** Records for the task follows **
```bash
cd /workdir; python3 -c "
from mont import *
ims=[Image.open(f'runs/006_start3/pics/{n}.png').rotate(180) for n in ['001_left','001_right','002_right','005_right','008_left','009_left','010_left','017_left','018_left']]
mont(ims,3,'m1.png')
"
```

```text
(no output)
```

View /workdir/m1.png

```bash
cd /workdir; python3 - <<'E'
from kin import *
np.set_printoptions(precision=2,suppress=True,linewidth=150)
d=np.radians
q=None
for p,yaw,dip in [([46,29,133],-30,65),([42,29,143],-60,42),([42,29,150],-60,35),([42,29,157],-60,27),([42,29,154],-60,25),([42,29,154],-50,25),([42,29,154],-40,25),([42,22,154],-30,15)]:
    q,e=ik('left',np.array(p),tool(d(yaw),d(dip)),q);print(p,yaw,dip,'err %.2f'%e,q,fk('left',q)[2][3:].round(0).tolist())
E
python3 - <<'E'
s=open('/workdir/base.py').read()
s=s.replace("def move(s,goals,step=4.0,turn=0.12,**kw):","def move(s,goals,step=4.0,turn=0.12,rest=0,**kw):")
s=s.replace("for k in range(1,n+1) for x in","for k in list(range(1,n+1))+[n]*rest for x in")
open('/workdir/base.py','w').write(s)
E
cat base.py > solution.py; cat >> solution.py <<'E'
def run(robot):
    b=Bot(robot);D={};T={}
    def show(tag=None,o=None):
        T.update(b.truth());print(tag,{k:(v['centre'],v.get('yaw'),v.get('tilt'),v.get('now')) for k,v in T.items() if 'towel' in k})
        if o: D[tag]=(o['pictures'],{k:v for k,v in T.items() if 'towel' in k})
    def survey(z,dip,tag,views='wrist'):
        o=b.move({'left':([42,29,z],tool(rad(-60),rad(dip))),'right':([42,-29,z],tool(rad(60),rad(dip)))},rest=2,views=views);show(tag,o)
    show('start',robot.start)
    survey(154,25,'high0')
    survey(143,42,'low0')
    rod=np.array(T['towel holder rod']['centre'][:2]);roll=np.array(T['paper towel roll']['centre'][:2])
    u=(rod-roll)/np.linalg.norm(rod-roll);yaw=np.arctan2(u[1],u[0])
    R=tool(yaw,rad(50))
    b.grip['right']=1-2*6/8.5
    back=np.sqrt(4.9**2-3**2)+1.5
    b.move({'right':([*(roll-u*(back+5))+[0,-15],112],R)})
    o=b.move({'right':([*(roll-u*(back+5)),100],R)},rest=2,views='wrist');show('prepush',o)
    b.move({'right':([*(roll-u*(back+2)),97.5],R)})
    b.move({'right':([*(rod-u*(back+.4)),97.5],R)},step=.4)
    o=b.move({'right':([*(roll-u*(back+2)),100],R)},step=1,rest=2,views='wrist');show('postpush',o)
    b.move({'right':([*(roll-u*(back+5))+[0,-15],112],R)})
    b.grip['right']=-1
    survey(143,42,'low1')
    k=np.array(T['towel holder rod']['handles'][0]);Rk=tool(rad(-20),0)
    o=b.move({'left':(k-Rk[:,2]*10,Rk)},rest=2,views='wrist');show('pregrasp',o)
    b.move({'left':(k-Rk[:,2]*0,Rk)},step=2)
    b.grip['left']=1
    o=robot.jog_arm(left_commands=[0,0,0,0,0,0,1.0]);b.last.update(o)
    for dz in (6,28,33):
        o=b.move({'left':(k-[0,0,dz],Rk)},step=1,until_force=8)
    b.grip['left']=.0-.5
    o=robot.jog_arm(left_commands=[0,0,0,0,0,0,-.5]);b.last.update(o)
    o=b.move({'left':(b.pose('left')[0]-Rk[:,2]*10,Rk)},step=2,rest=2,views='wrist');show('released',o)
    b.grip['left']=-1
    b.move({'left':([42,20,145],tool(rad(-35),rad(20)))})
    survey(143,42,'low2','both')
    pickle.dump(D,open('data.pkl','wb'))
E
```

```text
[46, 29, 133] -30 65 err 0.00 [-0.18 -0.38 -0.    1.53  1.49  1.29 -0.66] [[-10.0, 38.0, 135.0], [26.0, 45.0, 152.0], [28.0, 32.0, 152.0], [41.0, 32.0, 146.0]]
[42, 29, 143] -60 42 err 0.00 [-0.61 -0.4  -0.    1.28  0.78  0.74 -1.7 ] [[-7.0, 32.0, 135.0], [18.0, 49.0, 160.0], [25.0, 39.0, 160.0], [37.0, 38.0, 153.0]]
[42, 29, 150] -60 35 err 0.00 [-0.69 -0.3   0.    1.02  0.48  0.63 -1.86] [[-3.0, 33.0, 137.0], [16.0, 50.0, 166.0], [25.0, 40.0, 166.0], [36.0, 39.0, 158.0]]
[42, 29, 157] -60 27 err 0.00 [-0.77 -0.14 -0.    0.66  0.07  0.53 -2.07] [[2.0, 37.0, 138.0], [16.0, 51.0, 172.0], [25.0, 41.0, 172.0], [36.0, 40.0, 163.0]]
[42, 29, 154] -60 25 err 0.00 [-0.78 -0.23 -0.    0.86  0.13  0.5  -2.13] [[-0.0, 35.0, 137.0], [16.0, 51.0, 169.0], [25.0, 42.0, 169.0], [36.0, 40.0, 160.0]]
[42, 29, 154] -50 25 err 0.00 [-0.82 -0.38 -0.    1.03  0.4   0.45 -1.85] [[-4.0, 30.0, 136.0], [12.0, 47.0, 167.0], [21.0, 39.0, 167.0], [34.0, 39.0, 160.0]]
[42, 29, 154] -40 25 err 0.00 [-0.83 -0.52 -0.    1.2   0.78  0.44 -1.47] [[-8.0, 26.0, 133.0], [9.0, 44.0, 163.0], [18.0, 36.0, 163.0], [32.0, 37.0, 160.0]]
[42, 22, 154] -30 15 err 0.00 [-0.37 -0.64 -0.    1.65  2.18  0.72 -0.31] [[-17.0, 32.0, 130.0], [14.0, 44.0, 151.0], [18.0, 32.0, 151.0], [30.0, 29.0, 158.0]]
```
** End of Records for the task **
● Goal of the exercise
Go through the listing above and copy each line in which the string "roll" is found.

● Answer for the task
    rod=np.array(T['towel holder rod']['centre'][:2]);roll=np.array(T['paper towel roll']['centre'][:2])
    u=(rod-roll)/np.linalg.norm(rod-roll);yaw=np.arctan2(u[1],u[0])
    b.move({'right':([*(roll-u*(back+5))+[0,-15],112],R)})
    o=b.move({'right':([*(roll-u*(back+5)),100],R)},rest=2,views='wrist');show('prepush',o)
    b.move({'right':([*(roll-u*(back+2)),97.5],R)})
    o=b.move({'right':([*(roll-u*(back+2)),100],R)},step=1,rest=2,views='wrist');show('postpush',o)
    b.move({'right':([*(roll-u*(back+5))+[0,-15],112],R)})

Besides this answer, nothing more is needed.